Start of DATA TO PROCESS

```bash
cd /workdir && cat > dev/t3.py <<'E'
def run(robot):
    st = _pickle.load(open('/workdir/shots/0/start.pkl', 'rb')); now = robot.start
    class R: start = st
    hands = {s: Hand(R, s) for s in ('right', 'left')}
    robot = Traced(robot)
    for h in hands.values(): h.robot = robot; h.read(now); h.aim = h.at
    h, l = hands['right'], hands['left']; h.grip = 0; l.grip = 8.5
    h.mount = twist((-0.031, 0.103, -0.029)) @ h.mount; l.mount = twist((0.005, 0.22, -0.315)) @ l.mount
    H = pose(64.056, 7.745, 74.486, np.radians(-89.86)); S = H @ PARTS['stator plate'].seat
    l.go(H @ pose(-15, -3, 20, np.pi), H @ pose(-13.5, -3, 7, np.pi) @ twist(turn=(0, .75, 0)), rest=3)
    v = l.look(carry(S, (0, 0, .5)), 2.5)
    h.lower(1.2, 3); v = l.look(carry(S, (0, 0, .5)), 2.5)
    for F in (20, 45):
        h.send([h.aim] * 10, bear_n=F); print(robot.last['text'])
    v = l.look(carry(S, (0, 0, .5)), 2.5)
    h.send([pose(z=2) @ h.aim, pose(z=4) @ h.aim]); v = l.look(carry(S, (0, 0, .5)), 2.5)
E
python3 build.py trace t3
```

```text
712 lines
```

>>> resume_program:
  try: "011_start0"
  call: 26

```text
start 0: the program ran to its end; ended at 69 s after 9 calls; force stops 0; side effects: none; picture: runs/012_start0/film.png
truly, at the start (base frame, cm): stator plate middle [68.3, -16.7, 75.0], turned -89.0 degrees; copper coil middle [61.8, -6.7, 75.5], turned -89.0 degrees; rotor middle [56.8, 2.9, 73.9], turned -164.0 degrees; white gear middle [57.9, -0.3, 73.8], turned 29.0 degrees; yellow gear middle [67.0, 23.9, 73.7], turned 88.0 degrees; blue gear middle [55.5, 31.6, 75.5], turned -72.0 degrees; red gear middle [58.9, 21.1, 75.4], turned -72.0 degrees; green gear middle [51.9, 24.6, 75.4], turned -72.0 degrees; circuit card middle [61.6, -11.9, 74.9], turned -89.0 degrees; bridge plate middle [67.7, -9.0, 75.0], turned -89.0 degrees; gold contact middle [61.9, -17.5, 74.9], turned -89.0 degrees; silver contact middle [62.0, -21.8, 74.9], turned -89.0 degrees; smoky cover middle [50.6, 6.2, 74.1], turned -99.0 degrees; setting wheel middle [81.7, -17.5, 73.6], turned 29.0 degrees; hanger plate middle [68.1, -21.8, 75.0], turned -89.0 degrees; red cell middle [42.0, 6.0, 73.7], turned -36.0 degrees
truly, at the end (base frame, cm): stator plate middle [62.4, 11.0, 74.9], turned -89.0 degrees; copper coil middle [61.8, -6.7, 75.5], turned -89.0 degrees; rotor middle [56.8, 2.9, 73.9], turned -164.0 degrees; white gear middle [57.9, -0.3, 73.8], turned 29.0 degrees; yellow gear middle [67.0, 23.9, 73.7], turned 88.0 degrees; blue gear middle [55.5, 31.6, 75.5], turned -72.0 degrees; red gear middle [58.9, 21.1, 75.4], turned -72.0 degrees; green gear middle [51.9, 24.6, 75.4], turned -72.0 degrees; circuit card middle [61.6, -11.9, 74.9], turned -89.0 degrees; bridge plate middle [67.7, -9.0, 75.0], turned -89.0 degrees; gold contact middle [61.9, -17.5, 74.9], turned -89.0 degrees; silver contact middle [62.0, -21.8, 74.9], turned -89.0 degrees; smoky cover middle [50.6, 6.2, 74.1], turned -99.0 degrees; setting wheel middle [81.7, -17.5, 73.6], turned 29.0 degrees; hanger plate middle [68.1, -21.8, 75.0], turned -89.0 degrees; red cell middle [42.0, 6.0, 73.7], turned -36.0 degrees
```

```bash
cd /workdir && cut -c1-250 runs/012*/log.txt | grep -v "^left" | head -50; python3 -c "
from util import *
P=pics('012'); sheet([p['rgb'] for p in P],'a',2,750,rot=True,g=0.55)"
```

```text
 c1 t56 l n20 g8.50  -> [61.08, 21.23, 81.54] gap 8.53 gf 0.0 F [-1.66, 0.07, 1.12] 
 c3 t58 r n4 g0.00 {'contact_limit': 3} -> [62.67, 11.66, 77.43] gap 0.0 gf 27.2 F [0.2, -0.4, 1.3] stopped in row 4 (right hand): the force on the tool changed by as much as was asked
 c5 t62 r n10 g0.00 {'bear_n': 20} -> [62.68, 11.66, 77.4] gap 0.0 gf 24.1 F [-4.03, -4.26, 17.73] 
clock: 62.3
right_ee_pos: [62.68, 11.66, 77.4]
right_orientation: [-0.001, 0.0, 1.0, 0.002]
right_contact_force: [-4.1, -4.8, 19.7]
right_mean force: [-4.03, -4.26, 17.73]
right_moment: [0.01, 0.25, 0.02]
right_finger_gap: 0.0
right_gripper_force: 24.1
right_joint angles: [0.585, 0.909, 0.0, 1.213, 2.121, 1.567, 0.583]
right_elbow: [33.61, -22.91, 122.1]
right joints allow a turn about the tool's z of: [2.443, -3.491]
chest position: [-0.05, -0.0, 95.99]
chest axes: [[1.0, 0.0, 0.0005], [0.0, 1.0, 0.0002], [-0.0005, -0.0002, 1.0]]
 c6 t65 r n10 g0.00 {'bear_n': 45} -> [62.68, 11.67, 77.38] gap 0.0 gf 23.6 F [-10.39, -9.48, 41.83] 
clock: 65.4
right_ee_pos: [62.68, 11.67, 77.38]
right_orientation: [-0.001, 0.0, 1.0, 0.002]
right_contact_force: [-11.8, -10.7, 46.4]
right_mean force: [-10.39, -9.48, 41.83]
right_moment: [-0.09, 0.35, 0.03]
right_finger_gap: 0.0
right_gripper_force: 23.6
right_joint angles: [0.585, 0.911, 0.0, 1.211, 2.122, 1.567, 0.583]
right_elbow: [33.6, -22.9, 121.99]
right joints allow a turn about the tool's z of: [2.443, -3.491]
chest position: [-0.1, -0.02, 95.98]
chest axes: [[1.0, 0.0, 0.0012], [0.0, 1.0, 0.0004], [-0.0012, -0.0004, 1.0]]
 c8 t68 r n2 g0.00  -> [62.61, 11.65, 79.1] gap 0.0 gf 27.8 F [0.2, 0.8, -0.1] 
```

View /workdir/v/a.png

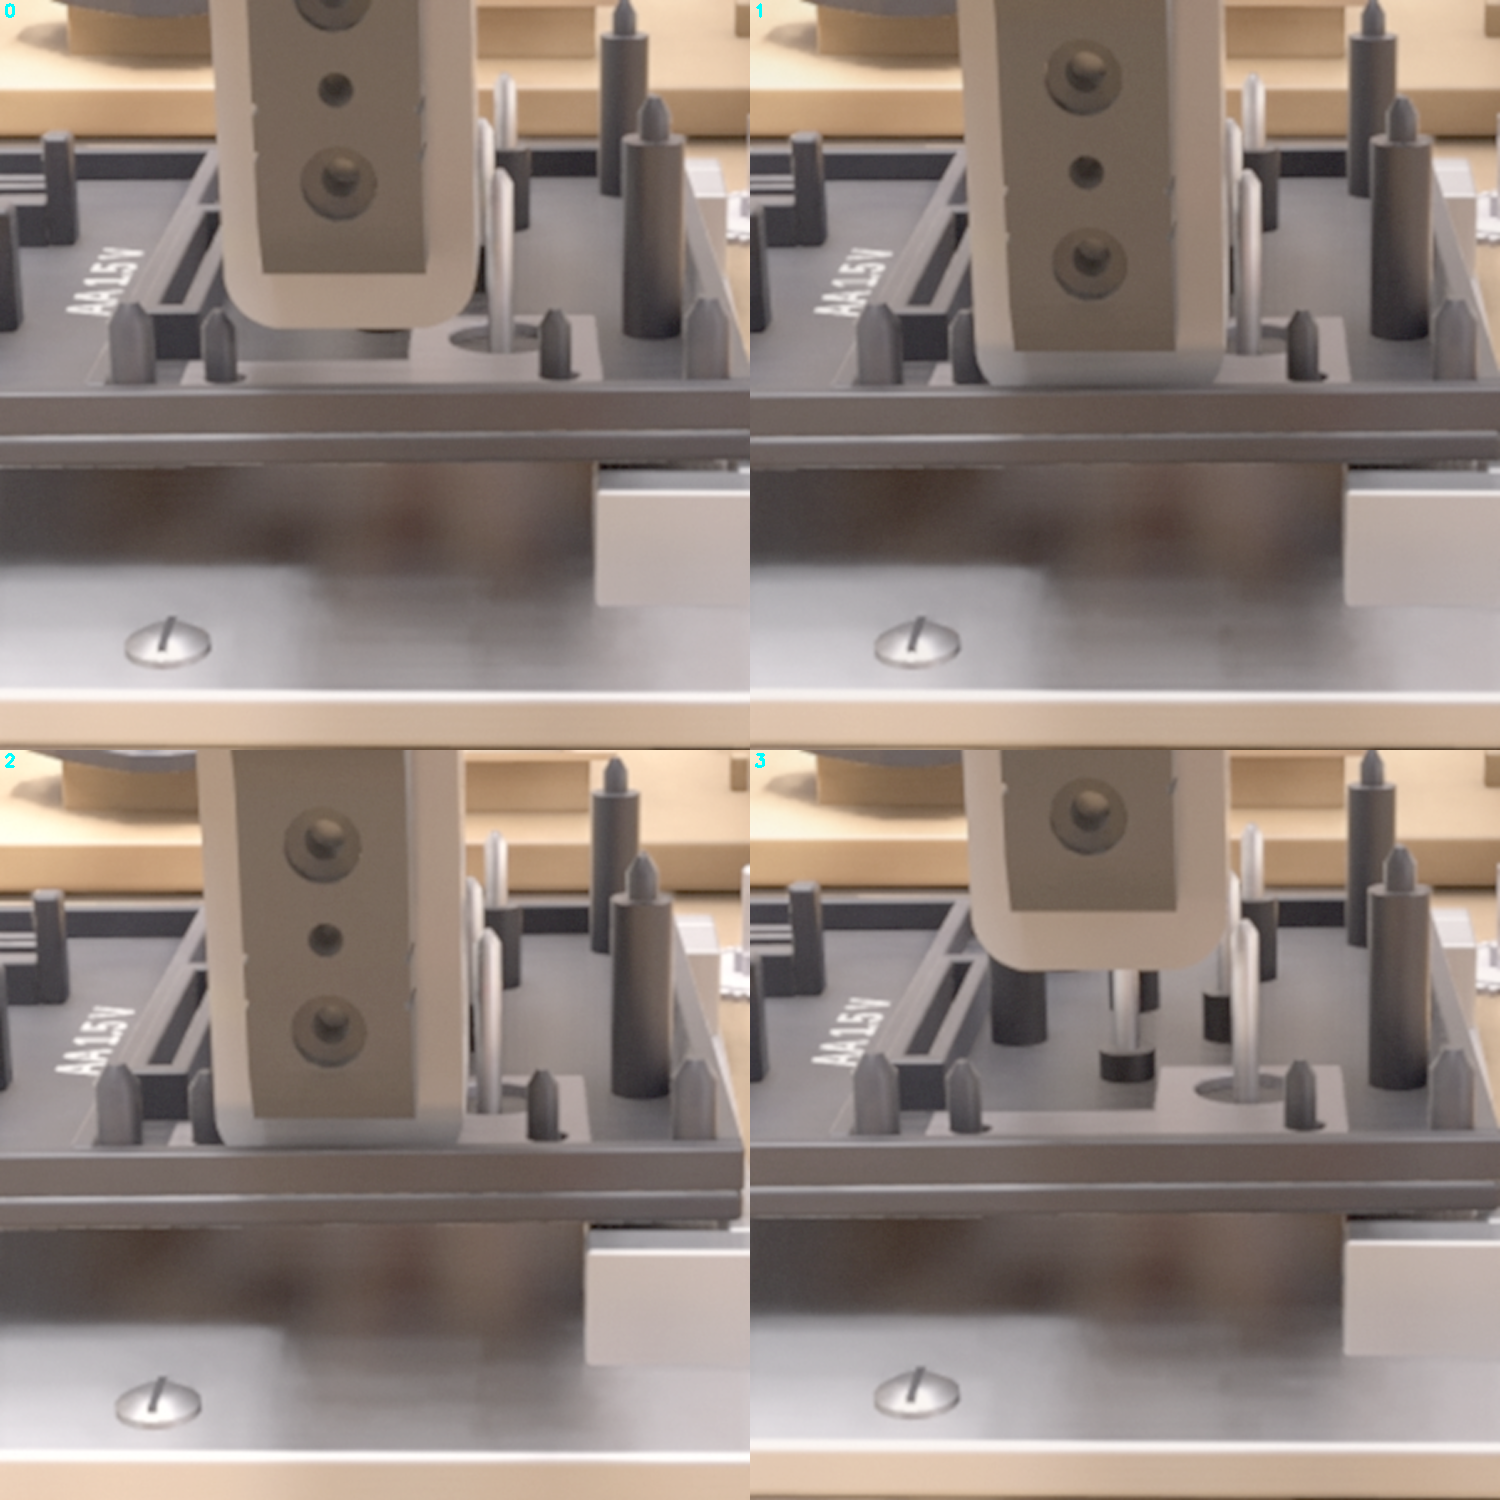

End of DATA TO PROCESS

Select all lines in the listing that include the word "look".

    v = l.look(carry(S, (0, 0, .5)), 2.5)
    h.lower(1.2, 3); v = l.look(carry(S, (0, 0, .5)), 2.5)
    v = l.look(carry(S, (0, 0, .5)), 2.5)
    h.send([pose(z=2) @ h.aim, pose(z=4) @ h.aim]); v = l.look(carry(S, (0, 0, .5)), 2.5)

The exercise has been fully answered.